Brazil Jobless Rate at Low for September on Growth Outlook

Brazil’s unemployment rate was at a record low for September as companies expect the economy to rebound from its slowest growth in three years. The benchmark stock index surged the most since Sept. 13.

Unemployment fell to 5.4 percent from 6 percent a year earlier, even as it rose compared with August, the national statistics agency said in Rio de Janeiro today. The median estimate of 35 analysts surveyed by Bloomberg was for a 5.3 percent jobless rate.

Unemployment has remained at historic lows this year even as growth slows in the world’s second-largest emerging market. President Dilma Rousseff’s government has enacted a series of stimulus measures to spur expansion, including eliminating payroll taxes and other incentives to companies that pledge to avoid firing workers. Companies have hoarded workers and held off on new hiring in the anticipation of economic recovery.

“For this time of year it’s still a relatively good result, especially given the background of slow growth,” Daniel Snowden, emerging markets analyst at Informa Global Markets, said by phone from London. “If unemployment can remain around these levels it provides a strong platform for the economy to continue its recovery going forward into next year.”

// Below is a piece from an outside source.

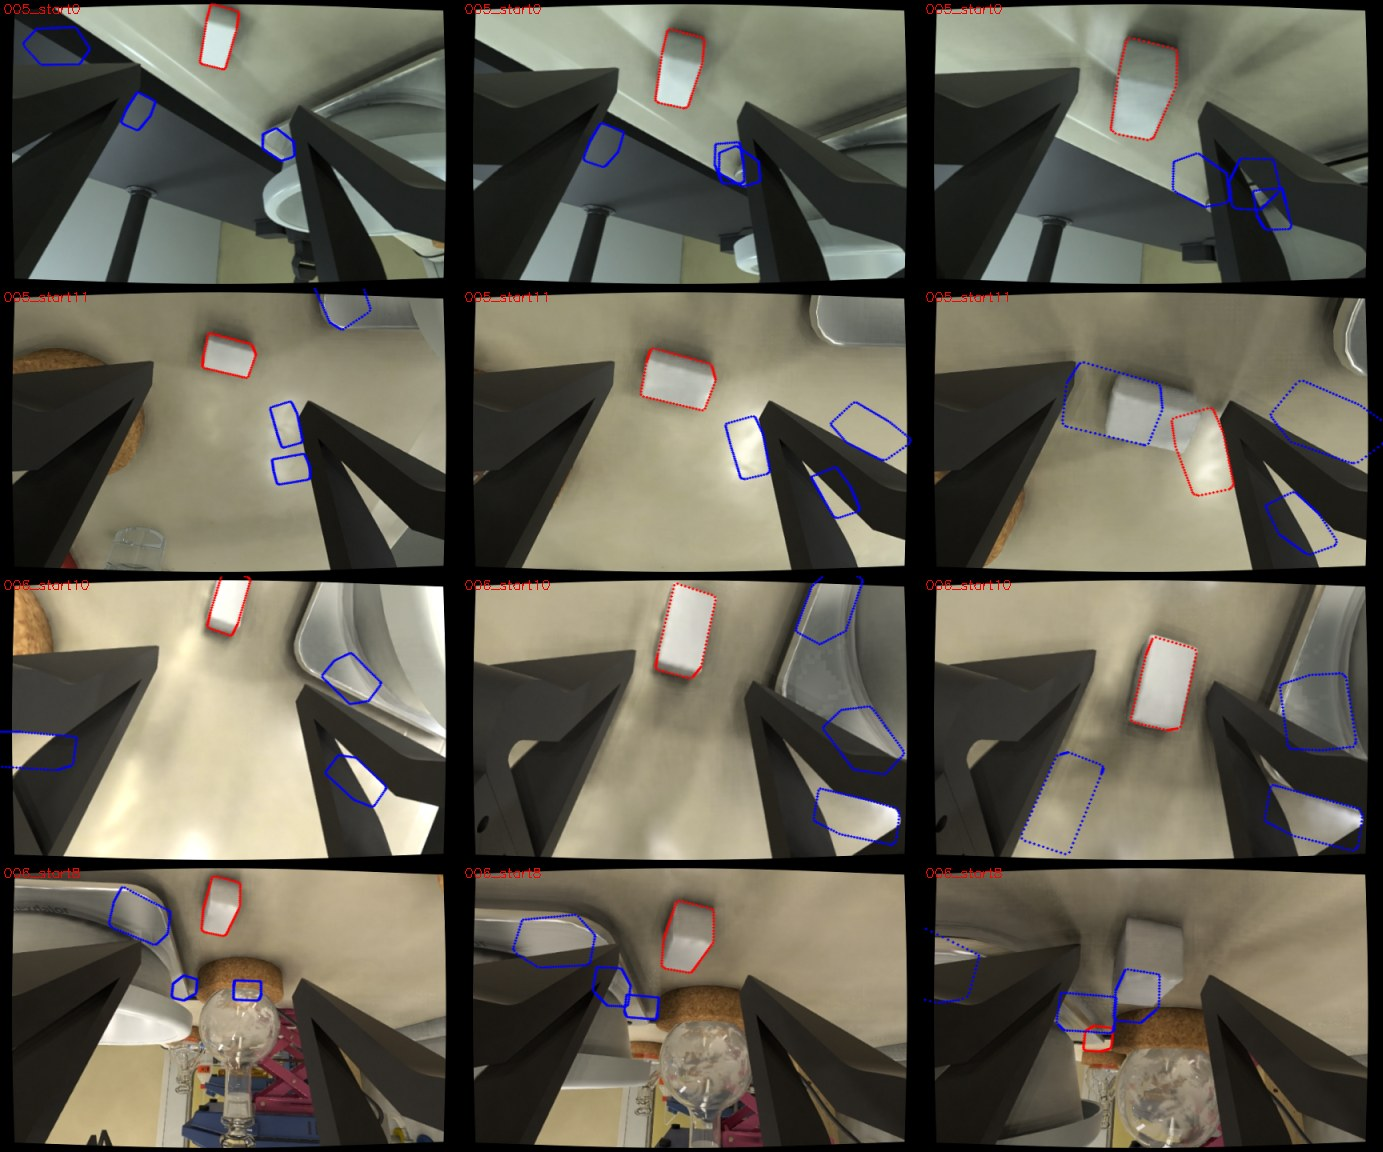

Brazil’s benchmark stock index rose 1.66 percent to 58,109.04 points at 11:02 a.m. local time. Swap rates on the contract maturing in January 2013, the most traded in Sao Paulo today, were little changed at 7.11 percent.

Economic Growth

Economists surveyed by the central bank forecast growth will accelerate to 4 percent in 2013, after slowing to 1.54 percent this year. The economy grew at annualized rates of 0.5 percent and 1.6 percent in the first and second quarters.

Brazil generated 150,334 jobs in September, up from 100,938 in August and the most since April, according to a Oct. 17 Labor Ministry report. Still, September job creation was down 28.1 percent from last year as demand for exports slumps amid a slowdown in China and a deepening of Europe’s debt woes.

Yesterday, the government extended until the end of the year a cut to so-called IPI taxes for vehicles as part of its plan to revive economic growth.

“Brazil is one of the few countries where employment continues to expand,” Finance Minister Guido Mantega told reporters yesterday. “Manufacturing industry, the sector most affected by the crisis, is already increasing employment.”

Car manufacturing is a cornerstone of Brazil’s economy and the tax cuts helped push sales to a record 420,080 vehicles in August.

Rate Cuts

Since August 2011, officials have also cut the benchmark Selic rate by 525 basis points to a record low of 7.25 percent, more than any Group of 20 nation.

Recent growth figures have been “very frustrating” and have given unions pause for thought in pushing for large raises in the second half of the year, said Luiz Edmundo Prestes Rosa, education director at the Brazilian Human Resources Association, a group of personnel professionals and companies that follow labor market trends.

In the first half of the year, 96.5 percent of the employees that negotiated their wages got increases above the national consumer price index, according to a survey published in August by Dieese, a trade union research institute. That was the highest level since 1996, when Dieese started the research.

The unions “in the second semester will be more realistic than in the first semester,” Rosa said by phone on Oct. 24 from Sao Paulo. “They are not going to be asking for huge increases as compared to the first semester.”